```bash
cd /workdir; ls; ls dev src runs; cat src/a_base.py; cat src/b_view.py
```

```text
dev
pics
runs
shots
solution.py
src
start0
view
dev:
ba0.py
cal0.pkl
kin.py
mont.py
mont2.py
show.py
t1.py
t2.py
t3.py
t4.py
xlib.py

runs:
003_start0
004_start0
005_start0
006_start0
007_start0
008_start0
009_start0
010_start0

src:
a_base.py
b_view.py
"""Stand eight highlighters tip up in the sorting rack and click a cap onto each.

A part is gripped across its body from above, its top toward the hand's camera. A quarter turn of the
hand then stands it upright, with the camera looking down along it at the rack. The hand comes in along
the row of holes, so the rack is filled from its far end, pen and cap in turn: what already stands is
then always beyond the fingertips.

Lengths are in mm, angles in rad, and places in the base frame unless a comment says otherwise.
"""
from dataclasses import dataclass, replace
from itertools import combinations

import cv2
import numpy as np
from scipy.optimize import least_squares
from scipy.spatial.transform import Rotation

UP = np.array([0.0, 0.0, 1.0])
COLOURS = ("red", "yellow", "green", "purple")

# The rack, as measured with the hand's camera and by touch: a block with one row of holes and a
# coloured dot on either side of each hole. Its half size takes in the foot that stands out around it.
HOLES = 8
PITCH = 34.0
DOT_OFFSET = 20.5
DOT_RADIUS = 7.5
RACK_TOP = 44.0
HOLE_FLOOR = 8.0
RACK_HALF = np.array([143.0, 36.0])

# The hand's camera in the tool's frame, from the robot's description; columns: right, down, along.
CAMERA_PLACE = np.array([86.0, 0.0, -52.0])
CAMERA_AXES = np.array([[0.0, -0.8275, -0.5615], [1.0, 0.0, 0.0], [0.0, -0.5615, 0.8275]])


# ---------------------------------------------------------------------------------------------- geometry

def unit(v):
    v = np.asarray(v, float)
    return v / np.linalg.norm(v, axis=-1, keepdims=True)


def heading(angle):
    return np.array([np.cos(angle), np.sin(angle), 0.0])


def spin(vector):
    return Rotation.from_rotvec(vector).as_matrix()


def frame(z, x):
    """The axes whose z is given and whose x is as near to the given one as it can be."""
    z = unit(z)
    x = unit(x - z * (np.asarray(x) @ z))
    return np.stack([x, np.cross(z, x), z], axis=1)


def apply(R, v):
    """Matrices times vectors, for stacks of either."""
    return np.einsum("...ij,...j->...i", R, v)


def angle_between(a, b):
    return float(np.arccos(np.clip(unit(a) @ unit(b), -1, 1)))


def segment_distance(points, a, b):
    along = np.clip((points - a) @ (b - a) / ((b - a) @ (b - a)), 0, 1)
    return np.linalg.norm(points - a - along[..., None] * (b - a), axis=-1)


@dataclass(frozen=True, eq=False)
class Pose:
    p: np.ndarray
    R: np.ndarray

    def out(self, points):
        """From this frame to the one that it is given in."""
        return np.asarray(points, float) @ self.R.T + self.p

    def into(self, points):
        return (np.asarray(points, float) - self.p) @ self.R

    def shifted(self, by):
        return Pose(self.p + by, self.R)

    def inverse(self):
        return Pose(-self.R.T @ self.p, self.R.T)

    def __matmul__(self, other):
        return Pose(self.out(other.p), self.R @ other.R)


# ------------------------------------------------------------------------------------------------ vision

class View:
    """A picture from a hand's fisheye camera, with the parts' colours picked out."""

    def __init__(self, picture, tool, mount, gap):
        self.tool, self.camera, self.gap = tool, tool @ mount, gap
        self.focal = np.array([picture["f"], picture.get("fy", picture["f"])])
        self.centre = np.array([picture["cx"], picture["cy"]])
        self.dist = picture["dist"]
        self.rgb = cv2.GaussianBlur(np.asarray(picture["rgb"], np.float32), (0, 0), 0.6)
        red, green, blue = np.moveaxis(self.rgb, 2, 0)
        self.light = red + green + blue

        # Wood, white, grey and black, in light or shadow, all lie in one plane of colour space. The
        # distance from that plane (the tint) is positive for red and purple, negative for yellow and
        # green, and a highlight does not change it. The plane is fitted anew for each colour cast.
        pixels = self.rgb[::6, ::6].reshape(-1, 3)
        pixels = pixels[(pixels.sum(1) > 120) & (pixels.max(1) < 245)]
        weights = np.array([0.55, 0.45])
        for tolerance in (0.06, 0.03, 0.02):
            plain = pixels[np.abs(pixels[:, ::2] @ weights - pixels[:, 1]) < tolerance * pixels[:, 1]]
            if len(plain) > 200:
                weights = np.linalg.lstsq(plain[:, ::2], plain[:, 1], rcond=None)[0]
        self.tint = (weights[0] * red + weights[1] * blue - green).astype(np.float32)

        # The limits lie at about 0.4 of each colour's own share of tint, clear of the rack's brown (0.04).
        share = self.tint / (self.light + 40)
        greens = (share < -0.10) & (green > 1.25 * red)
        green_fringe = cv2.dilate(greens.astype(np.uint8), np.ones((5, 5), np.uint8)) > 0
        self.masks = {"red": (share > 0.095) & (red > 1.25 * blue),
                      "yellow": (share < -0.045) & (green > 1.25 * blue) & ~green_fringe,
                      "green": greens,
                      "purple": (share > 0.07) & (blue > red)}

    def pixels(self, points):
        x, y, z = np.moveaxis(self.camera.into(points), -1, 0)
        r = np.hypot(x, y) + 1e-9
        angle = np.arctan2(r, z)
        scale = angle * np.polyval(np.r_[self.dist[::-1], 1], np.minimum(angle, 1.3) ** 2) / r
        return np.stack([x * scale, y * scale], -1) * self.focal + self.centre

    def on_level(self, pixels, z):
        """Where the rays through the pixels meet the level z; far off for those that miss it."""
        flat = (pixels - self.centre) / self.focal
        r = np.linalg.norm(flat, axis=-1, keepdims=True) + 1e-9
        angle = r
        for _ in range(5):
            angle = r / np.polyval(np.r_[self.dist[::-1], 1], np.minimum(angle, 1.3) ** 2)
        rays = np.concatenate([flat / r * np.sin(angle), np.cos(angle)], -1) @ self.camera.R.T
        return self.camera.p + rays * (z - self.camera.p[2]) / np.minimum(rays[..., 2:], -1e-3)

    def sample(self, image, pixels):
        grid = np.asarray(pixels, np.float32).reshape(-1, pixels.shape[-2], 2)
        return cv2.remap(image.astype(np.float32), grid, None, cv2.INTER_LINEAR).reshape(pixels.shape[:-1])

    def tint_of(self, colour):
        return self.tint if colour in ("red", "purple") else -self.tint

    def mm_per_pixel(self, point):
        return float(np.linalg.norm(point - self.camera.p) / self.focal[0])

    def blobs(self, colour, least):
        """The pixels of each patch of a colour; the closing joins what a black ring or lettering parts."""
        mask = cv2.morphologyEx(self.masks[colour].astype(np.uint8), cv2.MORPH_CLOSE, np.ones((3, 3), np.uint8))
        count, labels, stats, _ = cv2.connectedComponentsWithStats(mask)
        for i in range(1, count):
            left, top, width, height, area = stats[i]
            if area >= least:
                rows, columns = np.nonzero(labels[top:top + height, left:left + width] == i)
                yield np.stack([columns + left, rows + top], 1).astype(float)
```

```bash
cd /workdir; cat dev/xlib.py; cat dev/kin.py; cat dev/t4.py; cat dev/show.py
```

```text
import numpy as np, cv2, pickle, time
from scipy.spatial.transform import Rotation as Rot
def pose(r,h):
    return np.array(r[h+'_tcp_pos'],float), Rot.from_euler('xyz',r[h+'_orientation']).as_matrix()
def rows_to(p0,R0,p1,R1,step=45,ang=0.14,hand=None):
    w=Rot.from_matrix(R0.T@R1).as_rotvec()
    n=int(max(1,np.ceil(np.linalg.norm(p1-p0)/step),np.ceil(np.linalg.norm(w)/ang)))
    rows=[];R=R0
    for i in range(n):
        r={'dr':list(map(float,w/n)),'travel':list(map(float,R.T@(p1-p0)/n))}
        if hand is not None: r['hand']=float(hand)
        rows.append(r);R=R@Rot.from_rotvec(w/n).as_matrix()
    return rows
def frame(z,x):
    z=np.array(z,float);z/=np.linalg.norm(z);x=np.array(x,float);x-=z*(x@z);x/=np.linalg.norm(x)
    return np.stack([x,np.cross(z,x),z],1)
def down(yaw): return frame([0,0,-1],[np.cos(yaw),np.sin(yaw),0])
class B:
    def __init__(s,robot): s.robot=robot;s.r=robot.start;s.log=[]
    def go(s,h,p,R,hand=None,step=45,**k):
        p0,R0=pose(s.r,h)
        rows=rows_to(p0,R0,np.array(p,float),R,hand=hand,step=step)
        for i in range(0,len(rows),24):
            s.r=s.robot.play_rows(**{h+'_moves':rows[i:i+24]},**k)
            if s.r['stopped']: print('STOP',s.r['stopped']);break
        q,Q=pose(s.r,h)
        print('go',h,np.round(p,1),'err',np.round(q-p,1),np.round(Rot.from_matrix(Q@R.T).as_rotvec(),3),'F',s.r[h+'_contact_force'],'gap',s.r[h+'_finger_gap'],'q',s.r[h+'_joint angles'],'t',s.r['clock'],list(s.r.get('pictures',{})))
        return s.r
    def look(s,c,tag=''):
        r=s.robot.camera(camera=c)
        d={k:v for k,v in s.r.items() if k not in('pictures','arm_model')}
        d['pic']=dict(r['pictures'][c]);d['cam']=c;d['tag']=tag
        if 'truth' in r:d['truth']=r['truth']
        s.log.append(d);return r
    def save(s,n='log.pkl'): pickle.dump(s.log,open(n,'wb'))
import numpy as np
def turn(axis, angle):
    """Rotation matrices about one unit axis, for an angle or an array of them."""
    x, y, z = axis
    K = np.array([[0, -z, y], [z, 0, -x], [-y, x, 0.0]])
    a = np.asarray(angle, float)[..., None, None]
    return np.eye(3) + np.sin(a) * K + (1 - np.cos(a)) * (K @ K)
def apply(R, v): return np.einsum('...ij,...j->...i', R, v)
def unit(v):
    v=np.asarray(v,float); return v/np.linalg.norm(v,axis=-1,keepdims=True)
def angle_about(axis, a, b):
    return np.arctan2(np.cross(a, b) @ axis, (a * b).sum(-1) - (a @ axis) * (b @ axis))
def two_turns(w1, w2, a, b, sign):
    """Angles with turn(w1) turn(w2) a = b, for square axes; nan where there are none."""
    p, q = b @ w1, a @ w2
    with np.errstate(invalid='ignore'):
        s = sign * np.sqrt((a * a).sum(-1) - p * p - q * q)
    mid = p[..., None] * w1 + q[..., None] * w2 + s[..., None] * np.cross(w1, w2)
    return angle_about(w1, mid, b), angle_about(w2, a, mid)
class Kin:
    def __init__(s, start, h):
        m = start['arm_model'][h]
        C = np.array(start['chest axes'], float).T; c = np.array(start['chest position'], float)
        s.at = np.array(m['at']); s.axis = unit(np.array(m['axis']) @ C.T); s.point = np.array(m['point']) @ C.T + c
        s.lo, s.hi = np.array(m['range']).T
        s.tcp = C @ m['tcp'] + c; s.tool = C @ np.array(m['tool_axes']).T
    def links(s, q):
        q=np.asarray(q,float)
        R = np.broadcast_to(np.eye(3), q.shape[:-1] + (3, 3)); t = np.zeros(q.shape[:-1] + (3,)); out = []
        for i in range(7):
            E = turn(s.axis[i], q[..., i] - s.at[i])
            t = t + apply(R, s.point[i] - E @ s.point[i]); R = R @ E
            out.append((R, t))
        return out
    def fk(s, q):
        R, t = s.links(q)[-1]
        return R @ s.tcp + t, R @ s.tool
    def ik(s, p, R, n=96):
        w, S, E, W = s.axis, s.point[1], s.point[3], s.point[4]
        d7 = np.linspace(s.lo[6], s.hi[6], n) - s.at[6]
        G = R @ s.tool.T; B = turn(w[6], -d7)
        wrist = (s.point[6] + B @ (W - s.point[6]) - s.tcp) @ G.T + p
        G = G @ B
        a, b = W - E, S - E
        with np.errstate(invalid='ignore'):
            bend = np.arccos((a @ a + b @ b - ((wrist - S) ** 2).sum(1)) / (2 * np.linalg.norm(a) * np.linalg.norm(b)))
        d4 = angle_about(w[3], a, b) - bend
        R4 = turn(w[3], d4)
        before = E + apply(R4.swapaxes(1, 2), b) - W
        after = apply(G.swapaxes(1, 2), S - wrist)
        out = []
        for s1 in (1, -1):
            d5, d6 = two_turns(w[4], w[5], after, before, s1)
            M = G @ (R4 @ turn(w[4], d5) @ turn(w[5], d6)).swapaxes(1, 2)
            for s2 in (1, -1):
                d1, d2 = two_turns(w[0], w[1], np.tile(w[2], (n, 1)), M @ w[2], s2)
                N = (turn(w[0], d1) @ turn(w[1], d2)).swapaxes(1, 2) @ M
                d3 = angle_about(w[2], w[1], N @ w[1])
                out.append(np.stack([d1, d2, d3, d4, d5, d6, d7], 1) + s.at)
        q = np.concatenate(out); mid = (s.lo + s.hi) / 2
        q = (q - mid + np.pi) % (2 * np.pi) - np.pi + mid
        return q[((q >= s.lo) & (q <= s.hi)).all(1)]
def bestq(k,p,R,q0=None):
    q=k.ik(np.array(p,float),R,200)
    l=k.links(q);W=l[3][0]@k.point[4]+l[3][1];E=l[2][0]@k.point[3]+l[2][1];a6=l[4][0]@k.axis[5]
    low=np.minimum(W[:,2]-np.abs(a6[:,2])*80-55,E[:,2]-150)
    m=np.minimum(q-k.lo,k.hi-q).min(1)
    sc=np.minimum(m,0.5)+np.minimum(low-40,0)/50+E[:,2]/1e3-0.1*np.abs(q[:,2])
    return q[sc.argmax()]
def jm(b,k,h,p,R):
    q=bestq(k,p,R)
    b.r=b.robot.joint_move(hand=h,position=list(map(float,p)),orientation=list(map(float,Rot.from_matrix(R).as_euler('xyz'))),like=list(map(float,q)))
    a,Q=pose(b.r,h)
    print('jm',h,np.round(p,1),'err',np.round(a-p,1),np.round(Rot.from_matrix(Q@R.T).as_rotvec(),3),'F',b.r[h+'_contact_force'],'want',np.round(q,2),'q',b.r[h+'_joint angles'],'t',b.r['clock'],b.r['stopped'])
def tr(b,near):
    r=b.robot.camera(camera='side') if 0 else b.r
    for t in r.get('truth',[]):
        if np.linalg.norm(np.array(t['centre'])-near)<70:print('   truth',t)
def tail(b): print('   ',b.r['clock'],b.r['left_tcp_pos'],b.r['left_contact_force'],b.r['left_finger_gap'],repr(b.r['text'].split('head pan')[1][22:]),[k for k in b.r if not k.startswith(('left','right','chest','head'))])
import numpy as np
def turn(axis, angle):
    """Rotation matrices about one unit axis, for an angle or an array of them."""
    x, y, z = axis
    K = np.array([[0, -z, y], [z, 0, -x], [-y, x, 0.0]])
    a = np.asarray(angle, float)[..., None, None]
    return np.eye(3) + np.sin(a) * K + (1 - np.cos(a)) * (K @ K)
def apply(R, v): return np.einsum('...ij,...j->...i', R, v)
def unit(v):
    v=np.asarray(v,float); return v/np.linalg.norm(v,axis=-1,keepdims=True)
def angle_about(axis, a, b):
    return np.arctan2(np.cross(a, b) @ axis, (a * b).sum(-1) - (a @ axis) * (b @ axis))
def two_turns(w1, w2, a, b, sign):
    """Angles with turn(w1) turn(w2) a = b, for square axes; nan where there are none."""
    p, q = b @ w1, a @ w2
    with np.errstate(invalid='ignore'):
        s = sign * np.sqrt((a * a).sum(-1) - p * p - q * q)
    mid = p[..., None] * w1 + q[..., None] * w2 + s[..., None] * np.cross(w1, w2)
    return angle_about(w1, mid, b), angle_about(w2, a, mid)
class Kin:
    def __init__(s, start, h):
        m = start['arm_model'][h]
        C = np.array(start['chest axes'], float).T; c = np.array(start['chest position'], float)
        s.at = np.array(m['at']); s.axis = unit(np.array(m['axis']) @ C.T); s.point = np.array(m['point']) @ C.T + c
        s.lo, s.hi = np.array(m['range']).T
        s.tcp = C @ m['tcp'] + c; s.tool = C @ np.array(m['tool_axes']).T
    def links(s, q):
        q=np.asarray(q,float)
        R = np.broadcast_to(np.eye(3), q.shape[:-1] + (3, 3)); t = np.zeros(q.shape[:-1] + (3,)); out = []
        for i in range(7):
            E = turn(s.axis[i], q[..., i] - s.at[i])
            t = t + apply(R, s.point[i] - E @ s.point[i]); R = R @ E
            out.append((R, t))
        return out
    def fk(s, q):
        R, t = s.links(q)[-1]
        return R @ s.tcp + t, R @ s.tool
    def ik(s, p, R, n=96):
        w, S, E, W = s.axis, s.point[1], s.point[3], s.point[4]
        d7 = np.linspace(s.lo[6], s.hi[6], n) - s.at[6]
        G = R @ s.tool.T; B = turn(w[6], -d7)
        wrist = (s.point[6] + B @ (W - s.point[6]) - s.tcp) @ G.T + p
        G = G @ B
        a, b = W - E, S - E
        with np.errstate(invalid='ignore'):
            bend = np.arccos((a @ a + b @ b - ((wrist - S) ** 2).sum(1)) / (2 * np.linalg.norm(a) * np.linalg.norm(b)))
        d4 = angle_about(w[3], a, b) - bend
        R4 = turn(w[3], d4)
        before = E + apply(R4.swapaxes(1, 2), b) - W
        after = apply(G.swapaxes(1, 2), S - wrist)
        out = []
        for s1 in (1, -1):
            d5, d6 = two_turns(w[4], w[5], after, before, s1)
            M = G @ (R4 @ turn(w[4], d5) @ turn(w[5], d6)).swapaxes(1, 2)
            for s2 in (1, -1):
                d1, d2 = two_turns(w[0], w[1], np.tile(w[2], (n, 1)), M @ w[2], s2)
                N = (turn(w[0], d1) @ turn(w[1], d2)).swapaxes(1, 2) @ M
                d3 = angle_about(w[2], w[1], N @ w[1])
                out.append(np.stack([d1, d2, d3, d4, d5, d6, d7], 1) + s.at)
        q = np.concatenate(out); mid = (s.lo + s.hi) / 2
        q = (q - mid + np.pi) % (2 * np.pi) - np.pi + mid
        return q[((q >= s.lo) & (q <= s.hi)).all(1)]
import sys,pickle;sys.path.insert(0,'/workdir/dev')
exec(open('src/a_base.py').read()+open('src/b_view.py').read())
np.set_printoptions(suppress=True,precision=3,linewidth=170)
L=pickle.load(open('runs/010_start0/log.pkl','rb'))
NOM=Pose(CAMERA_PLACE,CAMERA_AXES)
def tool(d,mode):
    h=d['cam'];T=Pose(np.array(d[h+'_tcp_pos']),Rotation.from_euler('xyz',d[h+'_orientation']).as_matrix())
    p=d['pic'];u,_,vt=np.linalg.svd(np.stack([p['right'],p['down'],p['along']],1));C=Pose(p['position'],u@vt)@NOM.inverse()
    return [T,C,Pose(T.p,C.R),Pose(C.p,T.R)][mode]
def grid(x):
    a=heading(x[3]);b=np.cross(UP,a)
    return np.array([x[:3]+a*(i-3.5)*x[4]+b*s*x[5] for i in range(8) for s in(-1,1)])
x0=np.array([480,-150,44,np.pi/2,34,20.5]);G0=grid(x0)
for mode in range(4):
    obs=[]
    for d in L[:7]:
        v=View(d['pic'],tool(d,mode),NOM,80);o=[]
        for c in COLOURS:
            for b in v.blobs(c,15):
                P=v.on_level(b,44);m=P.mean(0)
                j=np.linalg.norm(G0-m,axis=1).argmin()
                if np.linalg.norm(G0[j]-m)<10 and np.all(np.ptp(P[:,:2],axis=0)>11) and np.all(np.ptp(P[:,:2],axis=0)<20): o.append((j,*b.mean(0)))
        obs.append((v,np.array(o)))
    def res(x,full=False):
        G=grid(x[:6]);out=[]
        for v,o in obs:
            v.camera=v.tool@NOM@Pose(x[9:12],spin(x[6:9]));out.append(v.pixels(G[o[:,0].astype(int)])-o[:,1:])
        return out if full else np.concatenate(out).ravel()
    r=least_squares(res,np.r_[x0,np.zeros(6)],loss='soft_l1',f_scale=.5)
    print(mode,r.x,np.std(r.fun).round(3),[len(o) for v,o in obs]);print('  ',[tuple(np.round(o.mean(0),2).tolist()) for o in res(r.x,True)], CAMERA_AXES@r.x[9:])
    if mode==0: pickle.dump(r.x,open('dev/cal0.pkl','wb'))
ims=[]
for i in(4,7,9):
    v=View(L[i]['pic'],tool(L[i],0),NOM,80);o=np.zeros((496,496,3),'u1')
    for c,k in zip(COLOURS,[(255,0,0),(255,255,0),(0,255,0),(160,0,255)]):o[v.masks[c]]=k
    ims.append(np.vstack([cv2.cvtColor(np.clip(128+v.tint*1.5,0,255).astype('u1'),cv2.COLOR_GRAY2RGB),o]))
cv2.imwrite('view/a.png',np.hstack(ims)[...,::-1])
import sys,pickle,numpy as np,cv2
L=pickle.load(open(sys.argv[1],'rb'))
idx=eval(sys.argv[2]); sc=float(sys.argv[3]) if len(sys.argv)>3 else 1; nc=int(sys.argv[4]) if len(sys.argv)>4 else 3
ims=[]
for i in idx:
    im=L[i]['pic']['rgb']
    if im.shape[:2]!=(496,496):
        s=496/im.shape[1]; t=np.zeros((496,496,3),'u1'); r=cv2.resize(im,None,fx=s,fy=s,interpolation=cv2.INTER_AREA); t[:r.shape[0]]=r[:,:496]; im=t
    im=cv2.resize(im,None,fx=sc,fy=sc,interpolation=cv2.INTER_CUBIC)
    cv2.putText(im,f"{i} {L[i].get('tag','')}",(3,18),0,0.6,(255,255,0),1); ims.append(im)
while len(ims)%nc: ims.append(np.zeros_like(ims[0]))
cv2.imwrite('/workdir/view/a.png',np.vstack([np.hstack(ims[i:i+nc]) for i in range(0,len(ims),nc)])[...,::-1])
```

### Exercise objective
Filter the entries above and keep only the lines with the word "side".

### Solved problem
# coloured dot on either side of each hole. Its half size takes in the foot that stands out around it.
    r=b.robot.camera(camera='side') if 0 else b.r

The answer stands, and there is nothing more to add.